Prevention Insights

When Grievance Becomes Fixation: Recognizing an Escalating Warning Pattern

July 1, 20264 min readBy Homicide Zero Editorial Team

When researchers and investigators review the records of targeted attacks, one pattern appears with striking consistency. The person who carried out the attack had not snapped. They had been building. Months or years before an act of violence, many targeted attackers developed a deep and persistent sense of grievance, a conviction that they had been wronged in a way that demanded some kind of response. The U.S. Secret Service's National Threat Assessment Center has documented this pattern across school attacks, workplace incidents, and public-figure violence cases alike.

Grievance alone is not a warning sign. Everyone experiences situations they feel are unfair. What matters is the trajectory. When a grievance stops being something a person processes and moves past, and becomes a fixed point of focus they return to repeatedly, that shift is worth attention. Fixation is the term threat assessment professionals use for this: an obsessive, persistent preoccupation with a perceived wrong, a target, or an outcome the person believes will resolve their sense of injury.

What Fixation Looks Like in Practice

Fixation is not always loud. It may show up as a colleague who brings up a disciplinary action or a conflict with a supervisor in every conversation, months after the incident was resolved. It may appear as a student who cannot stop talking about a perceived slight from a teacher or peer, even when other things in their life have moved on. It can look like repeated attempts to relitigate a situation through formal channels, escalating from one authority to the next after each answer fails to satisfy. What makes fixation different from ordinary frustration is duration, intensity, and the degree to which it crowds out other concerns.

A Structured Way to Respond

The Homicide Threat Screener (HTS) is a five to ten minute tool designed for non-clinicians: teachers, HR professionals, security staff, supervisors, and others who notice concerning behavior but are not trained threat assessment specialists.

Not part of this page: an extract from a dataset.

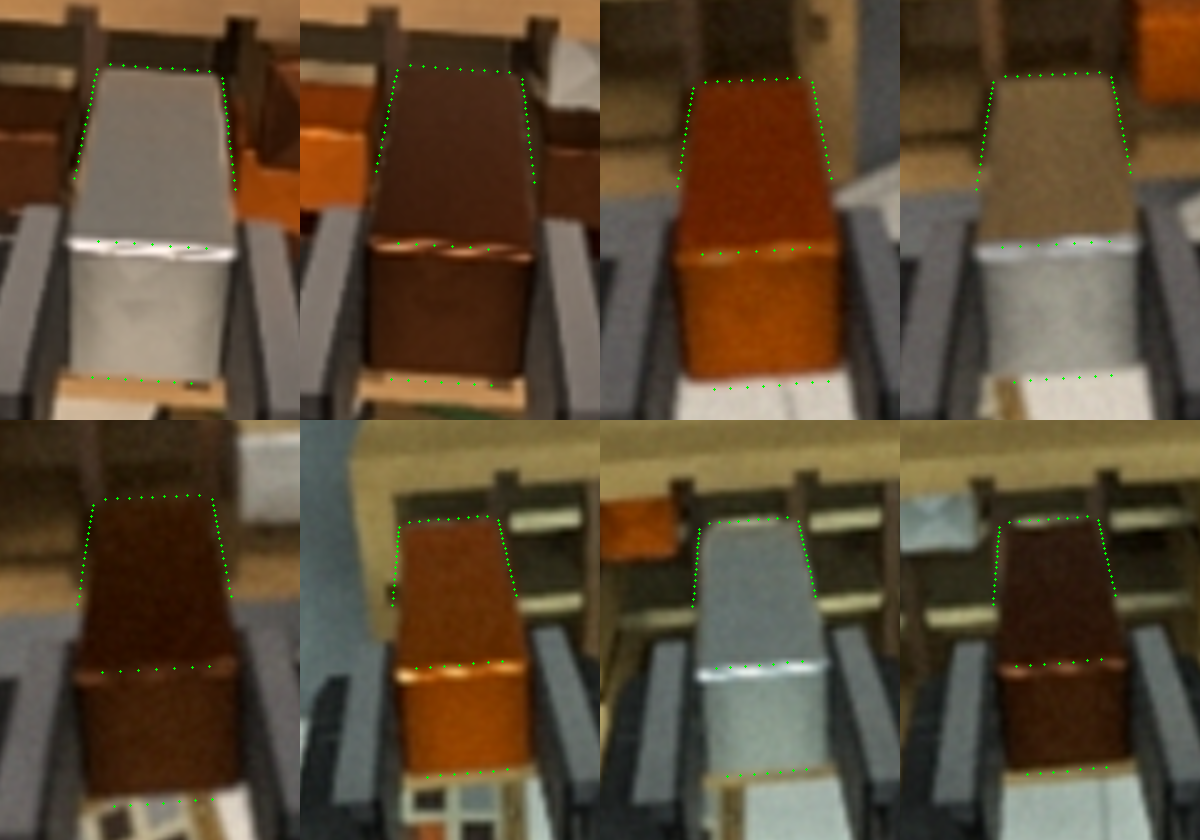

When someone in a professional's orbit begins showing fixation-related behaviors, the HTS provides a structured way to document what they are observing and determine whether a referral for a deeper evaluation is warranted.

For cases that warrant a closer look, the Homicide Safety Risk Assessment (HSRA) is a twenty to thirty minute assessment for trained professionals. It is designed to evaluate the depth and trajectory of concerning behavior, including the kind of grievance-based thinking that drives fixation. The HSRA helps a threat assessment team understand whether the pattern is stable, escalating, or moving toward planning.

The Earlier, the Better

The prevention window for fixation-based risk is widest early. Before grievance has become planning, the intervention options are broad: a referral to an employee assistance program, a conversation with a counselor, a structured mediation, or a case management plan that monitors the situation over time. The Homicide Zero approach, built to be compatible with the NTAC behavioral threat assessment model, is designed to give professionals the tools to act during that window rather than after it has closed.

Recognizing fixation is not about judging or punishing someone for being angry. It is about noticing a pattern that the research tells us can precede harm, and giving that pattern a structured path forward before it escalates.